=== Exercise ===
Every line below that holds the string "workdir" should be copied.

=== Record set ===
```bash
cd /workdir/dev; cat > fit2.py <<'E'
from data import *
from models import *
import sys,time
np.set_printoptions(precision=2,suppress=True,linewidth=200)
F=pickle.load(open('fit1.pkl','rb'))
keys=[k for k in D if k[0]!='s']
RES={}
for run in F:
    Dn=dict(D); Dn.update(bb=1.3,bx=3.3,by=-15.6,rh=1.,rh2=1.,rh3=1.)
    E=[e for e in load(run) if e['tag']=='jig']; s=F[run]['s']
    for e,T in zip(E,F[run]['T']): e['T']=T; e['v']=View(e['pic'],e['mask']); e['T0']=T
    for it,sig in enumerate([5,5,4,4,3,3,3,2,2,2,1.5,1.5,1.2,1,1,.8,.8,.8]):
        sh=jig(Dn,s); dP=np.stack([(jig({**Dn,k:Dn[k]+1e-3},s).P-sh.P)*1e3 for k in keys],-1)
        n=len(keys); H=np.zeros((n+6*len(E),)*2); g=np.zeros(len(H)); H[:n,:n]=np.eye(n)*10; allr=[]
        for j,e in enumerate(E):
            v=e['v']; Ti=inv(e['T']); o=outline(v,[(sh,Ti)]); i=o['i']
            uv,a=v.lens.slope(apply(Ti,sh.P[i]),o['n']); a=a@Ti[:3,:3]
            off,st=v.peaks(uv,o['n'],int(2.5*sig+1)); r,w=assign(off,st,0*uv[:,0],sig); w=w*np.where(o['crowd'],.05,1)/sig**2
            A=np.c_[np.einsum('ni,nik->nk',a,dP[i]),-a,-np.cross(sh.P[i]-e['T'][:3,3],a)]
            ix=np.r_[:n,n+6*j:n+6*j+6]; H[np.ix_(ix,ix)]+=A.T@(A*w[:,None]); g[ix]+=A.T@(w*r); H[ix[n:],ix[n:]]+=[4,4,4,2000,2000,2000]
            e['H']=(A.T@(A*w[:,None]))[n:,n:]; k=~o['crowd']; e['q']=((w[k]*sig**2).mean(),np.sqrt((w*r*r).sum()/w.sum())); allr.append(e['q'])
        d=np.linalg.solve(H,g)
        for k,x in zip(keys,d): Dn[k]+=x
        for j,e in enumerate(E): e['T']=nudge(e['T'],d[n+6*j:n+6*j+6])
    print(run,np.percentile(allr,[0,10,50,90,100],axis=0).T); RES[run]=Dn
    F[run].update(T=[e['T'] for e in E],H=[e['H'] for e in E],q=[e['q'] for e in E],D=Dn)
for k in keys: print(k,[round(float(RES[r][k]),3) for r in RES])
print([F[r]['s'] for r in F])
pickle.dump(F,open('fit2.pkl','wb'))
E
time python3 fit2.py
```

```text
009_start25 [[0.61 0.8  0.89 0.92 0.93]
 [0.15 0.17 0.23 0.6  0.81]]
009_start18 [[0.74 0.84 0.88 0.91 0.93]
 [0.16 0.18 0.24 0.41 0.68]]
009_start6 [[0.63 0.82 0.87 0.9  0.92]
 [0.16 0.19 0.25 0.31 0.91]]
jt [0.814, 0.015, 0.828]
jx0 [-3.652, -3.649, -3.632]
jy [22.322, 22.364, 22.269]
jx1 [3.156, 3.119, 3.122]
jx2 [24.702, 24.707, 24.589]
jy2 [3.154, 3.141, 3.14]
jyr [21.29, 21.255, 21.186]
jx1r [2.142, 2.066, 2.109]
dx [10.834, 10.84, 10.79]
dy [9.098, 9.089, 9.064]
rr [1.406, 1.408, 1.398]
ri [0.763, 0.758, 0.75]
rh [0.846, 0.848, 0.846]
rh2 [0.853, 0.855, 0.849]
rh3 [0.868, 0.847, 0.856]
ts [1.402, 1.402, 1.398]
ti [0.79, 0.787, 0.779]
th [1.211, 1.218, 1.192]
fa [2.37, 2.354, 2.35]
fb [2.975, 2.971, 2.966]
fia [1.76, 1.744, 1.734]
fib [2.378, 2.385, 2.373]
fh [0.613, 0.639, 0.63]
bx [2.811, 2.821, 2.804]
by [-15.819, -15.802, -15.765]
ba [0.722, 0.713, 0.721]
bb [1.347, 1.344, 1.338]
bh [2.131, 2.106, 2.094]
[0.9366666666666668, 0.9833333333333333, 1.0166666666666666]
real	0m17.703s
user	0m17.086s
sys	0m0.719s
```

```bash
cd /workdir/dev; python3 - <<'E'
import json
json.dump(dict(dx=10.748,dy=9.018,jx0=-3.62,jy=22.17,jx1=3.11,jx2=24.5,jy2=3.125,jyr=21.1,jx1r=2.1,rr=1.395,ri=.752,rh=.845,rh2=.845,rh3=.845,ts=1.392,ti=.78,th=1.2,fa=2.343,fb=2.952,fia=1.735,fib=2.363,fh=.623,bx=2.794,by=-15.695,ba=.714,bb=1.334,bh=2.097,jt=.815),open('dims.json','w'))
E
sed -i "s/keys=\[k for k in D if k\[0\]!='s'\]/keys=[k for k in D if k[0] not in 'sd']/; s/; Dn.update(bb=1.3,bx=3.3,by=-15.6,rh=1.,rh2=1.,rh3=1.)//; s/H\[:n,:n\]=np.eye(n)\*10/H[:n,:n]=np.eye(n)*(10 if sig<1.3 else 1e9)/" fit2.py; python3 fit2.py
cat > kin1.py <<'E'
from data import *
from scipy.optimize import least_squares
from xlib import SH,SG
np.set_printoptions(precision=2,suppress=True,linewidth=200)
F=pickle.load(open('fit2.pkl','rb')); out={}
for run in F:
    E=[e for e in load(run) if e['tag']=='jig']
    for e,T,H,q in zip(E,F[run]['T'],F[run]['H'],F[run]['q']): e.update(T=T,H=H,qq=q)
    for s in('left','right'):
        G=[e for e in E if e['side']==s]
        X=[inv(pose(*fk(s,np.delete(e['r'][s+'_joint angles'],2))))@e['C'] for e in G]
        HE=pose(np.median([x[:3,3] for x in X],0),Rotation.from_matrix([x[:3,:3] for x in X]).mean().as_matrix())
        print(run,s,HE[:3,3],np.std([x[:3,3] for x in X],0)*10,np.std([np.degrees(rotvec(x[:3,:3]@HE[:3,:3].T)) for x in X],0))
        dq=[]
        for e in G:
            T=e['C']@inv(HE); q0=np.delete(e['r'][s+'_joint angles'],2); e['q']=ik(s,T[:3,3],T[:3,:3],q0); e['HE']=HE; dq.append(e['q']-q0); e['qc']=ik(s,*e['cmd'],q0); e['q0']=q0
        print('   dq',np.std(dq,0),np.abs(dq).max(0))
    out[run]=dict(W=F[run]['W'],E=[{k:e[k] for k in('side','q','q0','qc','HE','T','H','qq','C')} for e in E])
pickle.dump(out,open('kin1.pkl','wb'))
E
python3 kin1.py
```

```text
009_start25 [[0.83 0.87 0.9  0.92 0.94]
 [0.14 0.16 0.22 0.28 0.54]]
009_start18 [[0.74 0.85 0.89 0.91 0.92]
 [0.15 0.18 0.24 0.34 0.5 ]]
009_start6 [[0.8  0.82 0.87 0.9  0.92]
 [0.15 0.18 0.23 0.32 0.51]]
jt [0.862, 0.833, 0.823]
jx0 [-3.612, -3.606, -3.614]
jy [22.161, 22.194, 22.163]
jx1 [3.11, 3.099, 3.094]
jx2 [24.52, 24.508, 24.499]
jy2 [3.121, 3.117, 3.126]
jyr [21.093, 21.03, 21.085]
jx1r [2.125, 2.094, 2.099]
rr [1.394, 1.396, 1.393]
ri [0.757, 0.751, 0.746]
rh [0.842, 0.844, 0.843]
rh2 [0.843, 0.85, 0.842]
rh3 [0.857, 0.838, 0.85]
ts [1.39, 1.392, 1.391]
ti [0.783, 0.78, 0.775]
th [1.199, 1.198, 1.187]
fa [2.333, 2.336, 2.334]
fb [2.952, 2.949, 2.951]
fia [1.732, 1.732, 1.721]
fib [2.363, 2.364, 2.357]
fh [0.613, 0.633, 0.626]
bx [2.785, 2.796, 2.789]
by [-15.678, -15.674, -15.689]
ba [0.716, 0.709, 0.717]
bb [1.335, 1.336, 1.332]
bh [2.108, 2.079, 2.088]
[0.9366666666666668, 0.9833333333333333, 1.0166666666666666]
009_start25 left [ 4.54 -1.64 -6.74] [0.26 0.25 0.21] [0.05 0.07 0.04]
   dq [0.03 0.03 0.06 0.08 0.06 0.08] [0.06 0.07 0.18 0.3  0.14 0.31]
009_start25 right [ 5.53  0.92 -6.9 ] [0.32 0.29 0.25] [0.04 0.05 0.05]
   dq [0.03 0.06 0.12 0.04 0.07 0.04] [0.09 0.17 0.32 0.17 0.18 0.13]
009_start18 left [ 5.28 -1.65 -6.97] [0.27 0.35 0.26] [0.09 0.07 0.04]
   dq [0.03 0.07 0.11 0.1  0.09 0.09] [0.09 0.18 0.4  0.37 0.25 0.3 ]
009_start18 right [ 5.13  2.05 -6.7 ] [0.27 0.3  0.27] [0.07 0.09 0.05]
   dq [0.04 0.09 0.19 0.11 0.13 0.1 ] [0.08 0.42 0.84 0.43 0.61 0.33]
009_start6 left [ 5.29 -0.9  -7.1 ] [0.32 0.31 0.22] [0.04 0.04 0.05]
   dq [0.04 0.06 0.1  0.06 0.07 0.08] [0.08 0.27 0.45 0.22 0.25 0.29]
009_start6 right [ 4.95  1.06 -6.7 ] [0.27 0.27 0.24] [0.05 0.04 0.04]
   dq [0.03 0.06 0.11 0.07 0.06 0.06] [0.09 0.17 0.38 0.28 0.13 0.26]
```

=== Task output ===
cd /workdir/dev; cat > fit2.py <<'E'
cd /workdir/dev; python3 - <<'E'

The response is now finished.